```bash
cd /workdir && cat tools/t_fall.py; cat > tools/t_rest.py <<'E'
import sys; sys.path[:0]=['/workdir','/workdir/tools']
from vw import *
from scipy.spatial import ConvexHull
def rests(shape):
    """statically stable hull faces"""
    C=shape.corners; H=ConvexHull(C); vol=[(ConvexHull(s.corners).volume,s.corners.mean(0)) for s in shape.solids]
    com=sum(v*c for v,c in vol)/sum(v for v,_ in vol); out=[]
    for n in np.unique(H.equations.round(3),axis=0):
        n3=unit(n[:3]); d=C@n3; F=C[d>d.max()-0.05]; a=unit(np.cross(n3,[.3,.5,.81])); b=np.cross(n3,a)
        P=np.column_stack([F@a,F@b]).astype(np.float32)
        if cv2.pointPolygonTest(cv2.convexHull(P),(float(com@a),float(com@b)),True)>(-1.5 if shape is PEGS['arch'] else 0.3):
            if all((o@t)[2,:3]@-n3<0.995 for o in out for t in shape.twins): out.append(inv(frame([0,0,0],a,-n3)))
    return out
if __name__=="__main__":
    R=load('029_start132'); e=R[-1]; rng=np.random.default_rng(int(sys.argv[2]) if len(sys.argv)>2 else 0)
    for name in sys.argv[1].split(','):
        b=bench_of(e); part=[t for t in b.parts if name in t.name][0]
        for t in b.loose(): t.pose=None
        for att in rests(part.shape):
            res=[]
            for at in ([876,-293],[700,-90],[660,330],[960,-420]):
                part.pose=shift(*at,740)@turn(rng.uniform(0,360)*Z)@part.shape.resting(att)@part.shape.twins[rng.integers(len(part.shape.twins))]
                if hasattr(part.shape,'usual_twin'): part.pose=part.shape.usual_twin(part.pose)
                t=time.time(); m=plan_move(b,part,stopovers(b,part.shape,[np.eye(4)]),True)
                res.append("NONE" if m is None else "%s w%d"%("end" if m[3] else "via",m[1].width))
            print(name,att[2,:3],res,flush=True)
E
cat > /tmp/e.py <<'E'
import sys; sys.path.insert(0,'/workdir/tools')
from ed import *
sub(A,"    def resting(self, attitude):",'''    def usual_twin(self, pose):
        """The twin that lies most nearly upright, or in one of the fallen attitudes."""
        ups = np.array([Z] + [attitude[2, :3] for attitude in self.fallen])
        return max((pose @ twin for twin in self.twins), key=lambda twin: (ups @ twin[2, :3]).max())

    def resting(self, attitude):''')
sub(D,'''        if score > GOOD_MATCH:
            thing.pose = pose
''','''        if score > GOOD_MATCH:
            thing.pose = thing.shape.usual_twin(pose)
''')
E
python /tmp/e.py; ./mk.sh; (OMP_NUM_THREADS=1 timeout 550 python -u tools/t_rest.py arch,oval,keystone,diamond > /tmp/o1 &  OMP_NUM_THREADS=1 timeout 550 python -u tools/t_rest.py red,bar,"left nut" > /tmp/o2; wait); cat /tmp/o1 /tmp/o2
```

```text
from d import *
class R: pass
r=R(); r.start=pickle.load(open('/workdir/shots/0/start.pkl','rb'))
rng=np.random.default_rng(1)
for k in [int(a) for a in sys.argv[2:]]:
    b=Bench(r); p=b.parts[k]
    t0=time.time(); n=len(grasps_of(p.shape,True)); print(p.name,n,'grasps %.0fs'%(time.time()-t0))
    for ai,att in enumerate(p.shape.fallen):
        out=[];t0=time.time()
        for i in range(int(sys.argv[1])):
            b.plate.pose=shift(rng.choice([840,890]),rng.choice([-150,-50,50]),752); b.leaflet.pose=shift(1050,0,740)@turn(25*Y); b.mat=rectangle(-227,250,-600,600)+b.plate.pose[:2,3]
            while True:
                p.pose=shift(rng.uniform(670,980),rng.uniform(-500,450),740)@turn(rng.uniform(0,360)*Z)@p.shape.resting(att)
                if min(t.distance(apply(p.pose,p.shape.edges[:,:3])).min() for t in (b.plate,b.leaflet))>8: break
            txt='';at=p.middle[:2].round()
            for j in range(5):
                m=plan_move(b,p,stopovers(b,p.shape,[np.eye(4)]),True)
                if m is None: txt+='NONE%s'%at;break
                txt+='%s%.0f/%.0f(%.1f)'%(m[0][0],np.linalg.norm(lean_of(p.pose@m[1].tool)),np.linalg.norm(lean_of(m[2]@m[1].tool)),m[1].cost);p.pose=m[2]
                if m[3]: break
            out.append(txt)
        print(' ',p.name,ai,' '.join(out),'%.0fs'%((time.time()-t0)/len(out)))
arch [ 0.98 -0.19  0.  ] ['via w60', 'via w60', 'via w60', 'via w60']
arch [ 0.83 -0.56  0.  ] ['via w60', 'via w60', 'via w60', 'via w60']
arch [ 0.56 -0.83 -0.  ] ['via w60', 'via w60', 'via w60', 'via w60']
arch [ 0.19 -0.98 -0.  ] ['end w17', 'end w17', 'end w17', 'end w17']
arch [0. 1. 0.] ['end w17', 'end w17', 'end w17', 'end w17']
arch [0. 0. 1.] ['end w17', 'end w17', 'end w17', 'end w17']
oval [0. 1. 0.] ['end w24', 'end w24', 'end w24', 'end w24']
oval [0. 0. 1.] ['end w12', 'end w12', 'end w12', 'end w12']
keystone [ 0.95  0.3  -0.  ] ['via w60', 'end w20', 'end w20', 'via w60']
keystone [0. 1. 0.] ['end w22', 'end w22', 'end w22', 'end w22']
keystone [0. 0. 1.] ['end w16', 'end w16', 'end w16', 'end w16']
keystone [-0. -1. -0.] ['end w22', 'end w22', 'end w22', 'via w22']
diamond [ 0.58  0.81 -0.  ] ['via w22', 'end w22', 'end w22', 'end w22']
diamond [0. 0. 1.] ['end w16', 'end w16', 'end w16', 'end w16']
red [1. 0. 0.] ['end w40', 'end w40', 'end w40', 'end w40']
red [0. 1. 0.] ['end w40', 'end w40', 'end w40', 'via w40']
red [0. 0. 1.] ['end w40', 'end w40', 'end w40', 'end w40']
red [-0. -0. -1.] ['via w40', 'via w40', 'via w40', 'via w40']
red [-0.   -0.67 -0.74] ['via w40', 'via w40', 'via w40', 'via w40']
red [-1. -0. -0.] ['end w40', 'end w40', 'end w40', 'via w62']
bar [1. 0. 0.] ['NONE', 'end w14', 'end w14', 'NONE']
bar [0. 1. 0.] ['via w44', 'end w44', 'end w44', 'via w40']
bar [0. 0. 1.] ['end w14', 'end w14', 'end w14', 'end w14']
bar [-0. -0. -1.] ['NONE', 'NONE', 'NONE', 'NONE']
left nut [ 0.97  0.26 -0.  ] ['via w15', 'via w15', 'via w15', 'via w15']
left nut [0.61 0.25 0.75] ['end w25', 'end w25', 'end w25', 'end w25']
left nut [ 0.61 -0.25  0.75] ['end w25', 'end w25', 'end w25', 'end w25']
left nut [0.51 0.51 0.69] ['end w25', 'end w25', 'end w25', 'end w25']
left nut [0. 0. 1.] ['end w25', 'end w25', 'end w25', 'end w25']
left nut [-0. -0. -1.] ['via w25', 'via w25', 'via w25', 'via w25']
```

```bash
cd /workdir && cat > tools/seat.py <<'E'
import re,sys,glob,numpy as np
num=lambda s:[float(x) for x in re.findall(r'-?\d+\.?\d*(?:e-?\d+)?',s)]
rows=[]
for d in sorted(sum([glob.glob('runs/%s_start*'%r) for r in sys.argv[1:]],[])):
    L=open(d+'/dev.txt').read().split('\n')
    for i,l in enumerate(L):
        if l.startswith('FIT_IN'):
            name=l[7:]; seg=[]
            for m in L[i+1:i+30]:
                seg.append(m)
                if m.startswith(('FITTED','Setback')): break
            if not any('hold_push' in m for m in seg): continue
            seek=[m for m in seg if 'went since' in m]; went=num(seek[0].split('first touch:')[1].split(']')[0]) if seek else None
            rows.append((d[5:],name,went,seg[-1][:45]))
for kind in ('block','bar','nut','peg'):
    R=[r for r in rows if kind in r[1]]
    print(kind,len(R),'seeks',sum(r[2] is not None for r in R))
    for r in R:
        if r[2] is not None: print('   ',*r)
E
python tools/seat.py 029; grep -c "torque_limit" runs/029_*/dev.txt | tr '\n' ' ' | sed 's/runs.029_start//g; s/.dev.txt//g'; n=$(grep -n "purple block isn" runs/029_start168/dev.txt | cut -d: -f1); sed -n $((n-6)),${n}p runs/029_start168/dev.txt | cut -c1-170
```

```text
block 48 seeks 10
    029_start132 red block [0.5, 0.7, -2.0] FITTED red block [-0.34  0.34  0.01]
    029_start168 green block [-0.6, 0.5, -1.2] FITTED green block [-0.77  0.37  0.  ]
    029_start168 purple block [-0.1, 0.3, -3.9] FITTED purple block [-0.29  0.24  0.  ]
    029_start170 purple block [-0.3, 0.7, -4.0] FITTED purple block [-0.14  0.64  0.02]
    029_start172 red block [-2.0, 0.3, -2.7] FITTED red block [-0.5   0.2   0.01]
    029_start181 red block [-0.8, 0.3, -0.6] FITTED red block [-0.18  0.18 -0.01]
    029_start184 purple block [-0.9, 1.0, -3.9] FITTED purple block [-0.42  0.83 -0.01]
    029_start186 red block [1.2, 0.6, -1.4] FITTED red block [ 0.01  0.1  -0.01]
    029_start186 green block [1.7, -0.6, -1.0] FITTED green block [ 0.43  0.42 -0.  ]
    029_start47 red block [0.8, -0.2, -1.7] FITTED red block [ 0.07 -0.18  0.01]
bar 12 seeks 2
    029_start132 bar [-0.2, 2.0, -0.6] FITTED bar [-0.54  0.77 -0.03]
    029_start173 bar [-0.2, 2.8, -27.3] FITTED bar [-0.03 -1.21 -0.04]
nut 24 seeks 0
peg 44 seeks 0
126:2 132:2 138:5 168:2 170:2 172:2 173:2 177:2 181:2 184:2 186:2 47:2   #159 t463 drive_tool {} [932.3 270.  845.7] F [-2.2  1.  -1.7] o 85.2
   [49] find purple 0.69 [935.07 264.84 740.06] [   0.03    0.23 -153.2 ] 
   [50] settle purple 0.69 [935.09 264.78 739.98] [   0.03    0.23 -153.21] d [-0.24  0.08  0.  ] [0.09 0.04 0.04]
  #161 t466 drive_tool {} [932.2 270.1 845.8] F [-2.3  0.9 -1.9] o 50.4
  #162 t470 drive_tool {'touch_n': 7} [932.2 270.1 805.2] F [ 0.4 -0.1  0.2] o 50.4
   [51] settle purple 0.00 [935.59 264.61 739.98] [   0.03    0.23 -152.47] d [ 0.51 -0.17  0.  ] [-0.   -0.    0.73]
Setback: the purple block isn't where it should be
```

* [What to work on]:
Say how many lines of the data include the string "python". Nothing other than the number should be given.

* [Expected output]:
2